Pourquoi l’un est-il devenu universel, jusqu’aux quartiers les plus reculés des villes du monde entier, et l’autre resté assez confidentiel. L’un des arguments est que le football est plus accessible aux couches populaires car possible sur n’importe quel terrain, sans qu’il soit utile de disposer du mythique et onéreux gazon, d’un maillot et des chaussures hors de prix et d’un ballon rond qui peut résister au moindre choc avec une petite pierre. Deux pierres délimitent le but et c’est parti !
L’argument est peu convaincant car il en est à peu près de même pour le rugby. Il faut donc rechercher ailleurs pour trouver l’autre argument classique, celui de la différenciation par l’objectif du jeu. C’est tout de même étonnant que les classes supérieures anglaises de l’époque s’adonnent à un jeu d’une extrême violence alors que d’ordinaire ils associent celle-ci à la vulgarité ordinaire du peuple.
Une autre explication est dans la très grande complexité des règles du rugby, inaccessibles à la compréhension du peuple. C’est insultant et faux car les règles du football sont aussi complexes que codifiés.
Ce paradoxe tient d’une histoire lointaine. Le combat s’est toujours dissocié du pugilat de rue réservé au peuple. Il avait la marque historique de la noblesse, de la conquête et de l’honneur des champs de bataille. Ce n’est pas pour rien que les joutes de la chevalerie du moyen-âge étaient une épreuve donnée en spectacle aux pairs des combattants, les nobles. Les uns pour la fierté de leur bravoure, les autres de pouvoir disposer de vaillants guerriers au service de la couronne.

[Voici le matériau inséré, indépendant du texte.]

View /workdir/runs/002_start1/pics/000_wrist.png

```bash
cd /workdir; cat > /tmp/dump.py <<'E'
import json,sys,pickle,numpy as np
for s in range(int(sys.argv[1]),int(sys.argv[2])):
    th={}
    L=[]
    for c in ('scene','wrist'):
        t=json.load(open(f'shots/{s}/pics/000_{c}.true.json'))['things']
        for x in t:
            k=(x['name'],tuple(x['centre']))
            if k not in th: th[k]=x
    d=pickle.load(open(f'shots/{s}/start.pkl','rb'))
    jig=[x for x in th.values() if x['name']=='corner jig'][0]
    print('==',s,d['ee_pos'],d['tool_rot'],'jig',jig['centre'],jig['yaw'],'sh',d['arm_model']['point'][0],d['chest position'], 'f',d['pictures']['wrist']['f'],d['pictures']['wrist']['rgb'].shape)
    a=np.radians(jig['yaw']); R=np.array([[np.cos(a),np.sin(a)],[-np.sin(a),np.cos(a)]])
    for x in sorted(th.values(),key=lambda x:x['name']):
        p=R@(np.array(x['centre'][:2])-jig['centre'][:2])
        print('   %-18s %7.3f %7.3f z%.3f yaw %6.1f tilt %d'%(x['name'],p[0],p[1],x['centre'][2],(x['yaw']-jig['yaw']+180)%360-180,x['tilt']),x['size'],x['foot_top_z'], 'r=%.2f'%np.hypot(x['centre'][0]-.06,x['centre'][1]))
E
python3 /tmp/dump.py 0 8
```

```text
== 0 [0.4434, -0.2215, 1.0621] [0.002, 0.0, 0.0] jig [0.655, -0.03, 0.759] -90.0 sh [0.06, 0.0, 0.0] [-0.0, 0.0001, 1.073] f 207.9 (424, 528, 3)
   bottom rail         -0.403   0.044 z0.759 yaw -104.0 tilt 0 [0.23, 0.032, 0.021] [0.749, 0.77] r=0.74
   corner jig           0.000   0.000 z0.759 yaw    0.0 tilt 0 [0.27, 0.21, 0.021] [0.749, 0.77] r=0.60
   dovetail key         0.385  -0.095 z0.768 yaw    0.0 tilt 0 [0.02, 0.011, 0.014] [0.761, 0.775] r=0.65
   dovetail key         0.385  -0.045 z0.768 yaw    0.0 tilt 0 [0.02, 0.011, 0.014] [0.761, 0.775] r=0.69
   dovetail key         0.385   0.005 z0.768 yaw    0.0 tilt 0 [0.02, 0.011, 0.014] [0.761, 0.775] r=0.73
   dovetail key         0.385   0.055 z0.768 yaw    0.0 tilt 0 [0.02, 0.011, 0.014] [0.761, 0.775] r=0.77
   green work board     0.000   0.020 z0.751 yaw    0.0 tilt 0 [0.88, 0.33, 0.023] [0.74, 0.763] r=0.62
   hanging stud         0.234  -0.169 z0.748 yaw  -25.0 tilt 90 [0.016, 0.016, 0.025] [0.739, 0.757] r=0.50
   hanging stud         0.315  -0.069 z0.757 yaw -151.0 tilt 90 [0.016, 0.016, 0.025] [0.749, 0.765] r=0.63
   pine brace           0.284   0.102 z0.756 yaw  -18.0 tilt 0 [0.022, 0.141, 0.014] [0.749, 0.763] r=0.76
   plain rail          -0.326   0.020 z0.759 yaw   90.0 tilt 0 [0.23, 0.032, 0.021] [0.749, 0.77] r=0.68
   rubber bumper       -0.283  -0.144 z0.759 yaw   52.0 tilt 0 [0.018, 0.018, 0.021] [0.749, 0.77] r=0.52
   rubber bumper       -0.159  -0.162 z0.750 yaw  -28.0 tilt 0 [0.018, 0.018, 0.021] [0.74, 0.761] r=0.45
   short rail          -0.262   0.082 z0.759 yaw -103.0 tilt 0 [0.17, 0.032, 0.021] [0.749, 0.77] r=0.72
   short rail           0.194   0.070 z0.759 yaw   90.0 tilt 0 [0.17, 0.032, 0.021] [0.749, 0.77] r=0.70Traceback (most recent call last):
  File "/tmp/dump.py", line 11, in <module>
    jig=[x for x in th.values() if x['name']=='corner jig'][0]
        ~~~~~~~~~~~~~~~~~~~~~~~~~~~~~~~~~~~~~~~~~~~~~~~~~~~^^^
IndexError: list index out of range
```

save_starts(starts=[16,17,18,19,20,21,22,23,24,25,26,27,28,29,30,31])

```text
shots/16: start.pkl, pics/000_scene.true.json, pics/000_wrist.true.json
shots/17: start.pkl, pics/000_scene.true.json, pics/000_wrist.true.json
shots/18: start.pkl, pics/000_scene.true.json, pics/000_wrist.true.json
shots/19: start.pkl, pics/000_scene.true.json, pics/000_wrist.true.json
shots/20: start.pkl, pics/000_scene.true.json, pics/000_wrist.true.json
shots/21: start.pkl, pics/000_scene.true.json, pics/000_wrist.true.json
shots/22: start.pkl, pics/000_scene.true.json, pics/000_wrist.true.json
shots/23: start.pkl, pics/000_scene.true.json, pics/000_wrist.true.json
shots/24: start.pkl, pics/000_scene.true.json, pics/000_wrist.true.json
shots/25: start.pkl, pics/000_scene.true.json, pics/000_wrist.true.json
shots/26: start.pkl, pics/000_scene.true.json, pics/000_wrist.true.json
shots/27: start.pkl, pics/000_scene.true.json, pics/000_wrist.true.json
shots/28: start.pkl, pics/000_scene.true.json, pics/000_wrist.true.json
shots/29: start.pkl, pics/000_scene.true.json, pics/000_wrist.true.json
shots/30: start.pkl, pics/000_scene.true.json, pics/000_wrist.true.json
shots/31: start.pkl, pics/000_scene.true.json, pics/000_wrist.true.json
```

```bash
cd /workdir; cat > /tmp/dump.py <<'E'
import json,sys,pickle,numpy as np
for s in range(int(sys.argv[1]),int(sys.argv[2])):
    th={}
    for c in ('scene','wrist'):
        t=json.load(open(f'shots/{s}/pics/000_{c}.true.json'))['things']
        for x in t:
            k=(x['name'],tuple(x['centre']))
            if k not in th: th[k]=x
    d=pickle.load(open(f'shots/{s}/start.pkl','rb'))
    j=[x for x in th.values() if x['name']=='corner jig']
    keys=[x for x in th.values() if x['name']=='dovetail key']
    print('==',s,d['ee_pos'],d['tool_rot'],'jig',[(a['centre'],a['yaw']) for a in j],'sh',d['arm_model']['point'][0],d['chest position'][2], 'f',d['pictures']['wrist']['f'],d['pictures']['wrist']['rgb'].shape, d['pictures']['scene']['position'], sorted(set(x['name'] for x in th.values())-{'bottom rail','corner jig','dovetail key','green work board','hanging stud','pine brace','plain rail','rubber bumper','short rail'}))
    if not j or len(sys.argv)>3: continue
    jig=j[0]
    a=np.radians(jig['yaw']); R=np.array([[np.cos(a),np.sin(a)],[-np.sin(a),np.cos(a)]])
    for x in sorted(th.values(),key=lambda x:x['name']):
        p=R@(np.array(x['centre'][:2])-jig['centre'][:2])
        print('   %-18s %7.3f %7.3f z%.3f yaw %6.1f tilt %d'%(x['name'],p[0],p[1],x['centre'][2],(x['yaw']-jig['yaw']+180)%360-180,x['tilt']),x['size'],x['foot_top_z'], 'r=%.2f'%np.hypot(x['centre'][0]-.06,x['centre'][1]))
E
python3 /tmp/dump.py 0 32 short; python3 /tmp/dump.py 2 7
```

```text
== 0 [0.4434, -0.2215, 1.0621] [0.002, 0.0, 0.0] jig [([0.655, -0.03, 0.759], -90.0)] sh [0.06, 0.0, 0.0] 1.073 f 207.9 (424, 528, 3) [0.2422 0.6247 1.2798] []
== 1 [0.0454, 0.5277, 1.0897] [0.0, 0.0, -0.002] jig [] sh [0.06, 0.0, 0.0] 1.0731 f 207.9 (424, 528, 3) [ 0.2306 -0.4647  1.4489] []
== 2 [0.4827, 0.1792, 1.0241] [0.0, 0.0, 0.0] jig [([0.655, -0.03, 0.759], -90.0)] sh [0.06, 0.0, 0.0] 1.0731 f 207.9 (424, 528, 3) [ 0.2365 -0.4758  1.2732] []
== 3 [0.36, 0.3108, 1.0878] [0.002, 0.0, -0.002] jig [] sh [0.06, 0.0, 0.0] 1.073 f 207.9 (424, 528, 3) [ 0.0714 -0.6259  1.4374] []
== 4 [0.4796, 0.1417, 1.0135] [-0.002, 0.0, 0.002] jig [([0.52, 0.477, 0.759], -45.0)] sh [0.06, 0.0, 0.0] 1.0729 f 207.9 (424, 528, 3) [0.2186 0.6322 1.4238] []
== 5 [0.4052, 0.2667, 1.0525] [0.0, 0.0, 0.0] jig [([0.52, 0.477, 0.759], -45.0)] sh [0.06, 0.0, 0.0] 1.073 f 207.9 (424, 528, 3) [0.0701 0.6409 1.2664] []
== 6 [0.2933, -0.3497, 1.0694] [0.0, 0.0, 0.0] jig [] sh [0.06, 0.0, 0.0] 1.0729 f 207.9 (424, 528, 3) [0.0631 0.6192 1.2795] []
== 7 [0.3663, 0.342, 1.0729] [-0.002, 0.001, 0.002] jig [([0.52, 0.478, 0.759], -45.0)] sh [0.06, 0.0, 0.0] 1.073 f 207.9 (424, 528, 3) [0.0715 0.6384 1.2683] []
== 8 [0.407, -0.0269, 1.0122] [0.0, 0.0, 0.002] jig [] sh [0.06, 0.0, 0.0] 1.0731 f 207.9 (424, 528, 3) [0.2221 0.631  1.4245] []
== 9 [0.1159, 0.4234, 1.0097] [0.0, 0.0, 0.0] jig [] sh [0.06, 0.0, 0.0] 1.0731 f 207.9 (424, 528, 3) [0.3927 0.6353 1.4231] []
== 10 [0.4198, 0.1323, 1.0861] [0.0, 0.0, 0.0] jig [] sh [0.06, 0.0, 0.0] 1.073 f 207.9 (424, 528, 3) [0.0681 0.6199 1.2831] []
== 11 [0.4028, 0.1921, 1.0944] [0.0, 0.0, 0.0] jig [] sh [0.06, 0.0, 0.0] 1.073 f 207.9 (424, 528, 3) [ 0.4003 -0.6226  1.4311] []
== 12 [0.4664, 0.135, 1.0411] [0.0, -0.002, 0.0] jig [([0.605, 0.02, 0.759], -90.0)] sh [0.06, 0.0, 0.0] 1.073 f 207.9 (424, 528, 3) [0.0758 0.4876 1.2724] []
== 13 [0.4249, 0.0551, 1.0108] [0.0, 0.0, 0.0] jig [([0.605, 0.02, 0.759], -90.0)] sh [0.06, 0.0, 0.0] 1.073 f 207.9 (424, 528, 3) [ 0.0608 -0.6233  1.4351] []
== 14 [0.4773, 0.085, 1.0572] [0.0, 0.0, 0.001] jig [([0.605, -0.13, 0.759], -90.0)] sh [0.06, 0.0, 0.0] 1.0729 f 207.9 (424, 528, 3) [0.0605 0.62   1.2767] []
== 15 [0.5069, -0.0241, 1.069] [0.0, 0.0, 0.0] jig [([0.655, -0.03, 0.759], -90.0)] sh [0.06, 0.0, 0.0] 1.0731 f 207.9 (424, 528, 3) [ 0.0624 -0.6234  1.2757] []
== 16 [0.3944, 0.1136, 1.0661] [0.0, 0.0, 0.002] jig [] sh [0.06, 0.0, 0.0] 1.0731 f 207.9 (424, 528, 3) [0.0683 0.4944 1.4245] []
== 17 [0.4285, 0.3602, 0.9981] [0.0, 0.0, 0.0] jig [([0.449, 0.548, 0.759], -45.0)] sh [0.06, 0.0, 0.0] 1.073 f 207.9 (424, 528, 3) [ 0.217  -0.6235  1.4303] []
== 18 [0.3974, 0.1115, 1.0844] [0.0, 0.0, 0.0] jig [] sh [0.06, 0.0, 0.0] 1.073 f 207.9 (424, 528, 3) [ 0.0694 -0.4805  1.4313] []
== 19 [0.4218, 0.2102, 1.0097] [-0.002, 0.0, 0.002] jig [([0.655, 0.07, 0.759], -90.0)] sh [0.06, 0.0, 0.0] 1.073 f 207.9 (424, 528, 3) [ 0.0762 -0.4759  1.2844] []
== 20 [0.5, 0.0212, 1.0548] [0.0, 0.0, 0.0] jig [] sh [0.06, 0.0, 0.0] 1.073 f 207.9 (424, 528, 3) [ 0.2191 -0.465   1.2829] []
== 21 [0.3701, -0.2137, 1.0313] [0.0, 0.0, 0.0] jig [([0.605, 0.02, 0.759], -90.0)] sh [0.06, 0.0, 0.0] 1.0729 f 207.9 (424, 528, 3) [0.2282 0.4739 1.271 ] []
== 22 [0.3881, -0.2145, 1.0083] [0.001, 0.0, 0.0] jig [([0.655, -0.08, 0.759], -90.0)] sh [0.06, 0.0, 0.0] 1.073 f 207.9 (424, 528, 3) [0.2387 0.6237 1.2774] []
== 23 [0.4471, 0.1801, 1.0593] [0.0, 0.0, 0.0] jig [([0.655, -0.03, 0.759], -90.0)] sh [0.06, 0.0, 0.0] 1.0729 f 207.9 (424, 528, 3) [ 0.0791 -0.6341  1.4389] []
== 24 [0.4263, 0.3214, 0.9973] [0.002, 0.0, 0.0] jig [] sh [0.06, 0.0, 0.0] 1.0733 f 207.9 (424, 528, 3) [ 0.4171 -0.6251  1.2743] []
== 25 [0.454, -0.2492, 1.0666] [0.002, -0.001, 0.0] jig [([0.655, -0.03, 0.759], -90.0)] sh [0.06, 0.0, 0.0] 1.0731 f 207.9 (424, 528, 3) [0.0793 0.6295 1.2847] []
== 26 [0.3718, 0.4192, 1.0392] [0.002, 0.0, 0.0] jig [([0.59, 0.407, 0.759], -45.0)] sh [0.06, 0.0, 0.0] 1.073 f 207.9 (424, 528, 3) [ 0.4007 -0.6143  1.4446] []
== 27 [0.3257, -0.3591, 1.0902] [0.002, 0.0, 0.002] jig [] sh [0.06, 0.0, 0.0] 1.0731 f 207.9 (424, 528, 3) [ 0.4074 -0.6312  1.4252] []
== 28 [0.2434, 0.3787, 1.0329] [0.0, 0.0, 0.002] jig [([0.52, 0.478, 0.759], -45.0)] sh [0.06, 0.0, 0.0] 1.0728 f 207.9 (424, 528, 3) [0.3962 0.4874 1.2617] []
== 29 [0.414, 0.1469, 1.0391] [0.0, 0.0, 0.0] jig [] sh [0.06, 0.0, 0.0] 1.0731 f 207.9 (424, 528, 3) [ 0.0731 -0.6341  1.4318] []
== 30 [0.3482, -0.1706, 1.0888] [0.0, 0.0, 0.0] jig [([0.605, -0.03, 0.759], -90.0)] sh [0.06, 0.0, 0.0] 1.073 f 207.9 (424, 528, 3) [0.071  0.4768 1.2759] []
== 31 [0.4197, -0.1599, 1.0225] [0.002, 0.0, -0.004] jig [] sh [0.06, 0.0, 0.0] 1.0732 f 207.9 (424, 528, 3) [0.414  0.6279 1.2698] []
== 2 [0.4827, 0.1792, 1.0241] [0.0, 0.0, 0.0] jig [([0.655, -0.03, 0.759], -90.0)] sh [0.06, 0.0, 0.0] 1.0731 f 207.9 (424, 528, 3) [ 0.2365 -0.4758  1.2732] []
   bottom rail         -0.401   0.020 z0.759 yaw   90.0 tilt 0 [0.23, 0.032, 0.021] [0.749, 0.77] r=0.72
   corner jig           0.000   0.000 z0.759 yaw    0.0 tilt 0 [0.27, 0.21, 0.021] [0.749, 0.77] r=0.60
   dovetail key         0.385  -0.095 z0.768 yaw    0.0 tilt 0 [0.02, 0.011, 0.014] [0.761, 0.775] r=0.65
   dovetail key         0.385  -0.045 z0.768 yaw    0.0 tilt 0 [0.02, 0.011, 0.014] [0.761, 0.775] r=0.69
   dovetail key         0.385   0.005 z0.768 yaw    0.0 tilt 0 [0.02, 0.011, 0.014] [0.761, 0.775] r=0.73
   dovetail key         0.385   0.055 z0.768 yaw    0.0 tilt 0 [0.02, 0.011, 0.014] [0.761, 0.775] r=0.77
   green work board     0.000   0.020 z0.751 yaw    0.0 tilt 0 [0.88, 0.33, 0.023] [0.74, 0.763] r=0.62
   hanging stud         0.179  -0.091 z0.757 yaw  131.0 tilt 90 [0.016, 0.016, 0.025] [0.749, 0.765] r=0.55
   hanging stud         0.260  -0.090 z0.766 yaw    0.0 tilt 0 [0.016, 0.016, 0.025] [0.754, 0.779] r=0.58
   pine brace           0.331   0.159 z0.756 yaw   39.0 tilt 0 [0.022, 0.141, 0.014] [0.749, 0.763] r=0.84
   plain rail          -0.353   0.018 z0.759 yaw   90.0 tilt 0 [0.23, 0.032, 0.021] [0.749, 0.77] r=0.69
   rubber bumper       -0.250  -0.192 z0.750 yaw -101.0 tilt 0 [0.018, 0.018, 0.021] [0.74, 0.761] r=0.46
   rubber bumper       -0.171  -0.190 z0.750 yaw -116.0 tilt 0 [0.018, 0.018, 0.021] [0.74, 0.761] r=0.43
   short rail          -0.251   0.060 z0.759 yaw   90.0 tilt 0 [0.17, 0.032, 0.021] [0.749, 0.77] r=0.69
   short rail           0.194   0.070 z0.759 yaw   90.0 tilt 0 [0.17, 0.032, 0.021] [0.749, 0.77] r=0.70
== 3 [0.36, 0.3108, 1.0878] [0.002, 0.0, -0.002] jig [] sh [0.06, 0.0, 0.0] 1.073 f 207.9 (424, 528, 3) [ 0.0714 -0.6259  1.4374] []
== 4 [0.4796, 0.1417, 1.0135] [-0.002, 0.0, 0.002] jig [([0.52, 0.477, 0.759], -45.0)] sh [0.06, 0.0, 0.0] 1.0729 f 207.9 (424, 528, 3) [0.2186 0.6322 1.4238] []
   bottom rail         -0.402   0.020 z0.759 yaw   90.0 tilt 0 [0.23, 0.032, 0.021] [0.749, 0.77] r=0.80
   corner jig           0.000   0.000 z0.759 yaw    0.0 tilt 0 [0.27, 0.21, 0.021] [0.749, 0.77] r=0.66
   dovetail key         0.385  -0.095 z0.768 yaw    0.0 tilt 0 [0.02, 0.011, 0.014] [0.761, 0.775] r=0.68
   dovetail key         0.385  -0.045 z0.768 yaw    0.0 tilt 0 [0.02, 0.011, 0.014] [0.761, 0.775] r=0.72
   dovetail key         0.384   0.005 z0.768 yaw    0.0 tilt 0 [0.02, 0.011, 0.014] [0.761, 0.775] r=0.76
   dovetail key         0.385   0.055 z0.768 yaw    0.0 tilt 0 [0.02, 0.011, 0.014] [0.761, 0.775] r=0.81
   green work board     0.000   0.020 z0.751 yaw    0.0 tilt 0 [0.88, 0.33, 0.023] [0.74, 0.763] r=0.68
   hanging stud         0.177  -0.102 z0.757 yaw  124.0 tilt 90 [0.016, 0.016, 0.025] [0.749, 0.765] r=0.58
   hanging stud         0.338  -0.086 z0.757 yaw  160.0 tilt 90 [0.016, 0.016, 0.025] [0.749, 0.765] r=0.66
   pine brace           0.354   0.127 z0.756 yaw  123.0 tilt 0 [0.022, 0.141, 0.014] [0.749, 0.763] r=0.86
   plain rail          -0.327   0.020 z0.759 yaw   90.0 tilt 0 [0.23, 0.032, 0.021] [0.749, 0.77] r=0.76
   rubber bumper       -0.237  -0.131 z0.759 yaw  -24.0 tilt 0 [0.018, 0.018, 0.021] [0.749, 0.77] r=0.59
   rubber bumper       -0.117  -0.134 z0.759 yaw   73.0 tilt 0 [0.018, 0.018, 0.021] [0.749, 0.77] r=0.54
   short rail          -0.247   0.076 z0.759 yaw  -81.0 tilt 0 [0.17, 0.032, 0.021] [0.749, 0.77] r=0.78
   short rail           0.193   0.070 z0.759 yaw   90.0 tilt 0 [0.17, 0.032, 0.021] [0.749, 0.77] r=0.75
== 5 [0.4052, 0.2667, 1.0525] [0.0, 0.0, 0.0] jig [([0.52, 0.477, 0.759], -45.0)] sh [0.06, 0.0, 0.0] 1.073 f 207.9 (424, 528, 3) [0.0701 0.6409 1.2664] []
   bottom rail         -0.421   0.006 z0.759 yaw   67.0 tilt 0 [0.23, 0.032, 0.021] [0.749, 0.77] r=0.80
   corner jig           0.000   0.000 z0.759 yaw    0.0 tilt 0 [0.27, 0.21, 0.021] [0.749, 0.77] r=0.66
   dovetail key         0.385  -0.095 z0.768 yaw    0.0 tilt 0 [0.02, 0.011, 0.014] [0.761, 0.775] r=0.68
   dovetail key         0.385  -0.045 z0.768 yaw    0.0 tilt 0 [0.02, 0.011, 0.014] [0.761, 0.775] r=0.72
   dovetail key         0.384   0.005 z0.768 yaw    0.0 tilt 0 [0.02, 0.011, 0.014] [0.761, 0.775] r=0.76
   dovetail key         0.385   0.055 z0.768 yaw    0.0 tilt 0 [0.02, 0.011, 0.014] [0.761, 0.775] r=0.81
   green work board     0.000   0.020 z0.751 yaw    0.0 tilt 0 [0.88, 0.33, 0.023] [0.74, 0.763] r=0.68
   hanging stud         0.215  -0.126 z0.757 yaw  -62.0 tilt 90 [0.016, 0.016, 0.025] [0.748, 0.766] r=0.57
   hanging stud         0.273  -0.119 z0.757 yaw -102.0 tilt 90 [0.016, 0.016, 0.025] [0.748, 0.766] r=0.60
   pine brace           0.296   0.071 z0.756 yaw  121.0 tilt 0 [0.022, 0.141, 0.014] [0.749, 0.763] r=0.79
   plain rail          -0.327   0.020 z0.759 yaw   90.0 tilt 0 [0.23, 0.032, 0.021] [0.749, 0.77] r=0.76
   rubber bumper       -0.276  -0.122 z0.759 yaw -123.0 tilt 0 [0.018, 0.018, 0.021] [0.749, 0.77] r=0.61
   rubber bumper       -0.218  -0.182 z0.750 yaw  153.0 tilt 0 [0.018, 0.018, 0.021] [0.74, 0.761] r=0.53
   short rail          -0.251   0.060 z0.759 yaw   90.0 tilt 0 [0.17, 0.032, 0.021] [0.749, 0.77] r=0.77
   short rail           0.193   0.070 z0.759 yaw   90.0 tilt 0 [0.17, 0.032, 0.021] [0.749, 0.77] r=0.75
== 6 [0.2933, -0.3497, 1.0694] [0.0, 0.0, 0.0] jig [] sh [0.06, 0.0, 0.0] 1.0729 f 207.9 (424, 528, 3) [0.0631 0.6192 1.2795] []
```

Et le sport dans tout cela ? Il faut dire la cause d’une bonne santé, même s’il en a été ressenti comme tel par empirisme, ce n’est que plus tard que l’évidence sera définitivement actée. Et je voudrais me risque à l’humour. Rares, dans la proportion relative, qui le pratiquent au-delà de leur jeunesse. Quant au stade, seuls vingt-deux joueurs le justifient. Les autres, le risque du sport ne va pas au-delà d’une extinction de voix ou d’une tendinite à lever une banderole.
Monsieur le rédacteur de l’article, comment pouvez-vous occulter l’essentiel, c’est-à-dire le rôle du combat politique et social du foot ? Je répondrais à mes estimables lecteurs que ce n’est pas l’angle d’approche qu’annonce le titre. Et puis, avec humour, encore une fois, je ne veux pas me fâcher avec mon respectueux lecteur en abordant un sujet aussi explosif que ceux des de certaines discussions autour du repas familial du vendredi à midi.
Ah, j’oubliais, je prenais instinctivement le poste d’ailier droit avant de me rendre à l’évidence, à l’âge du lycée, qu’il valait mieux pour moi, mes adversaire et le foot, de m’en tenir au ping-pong.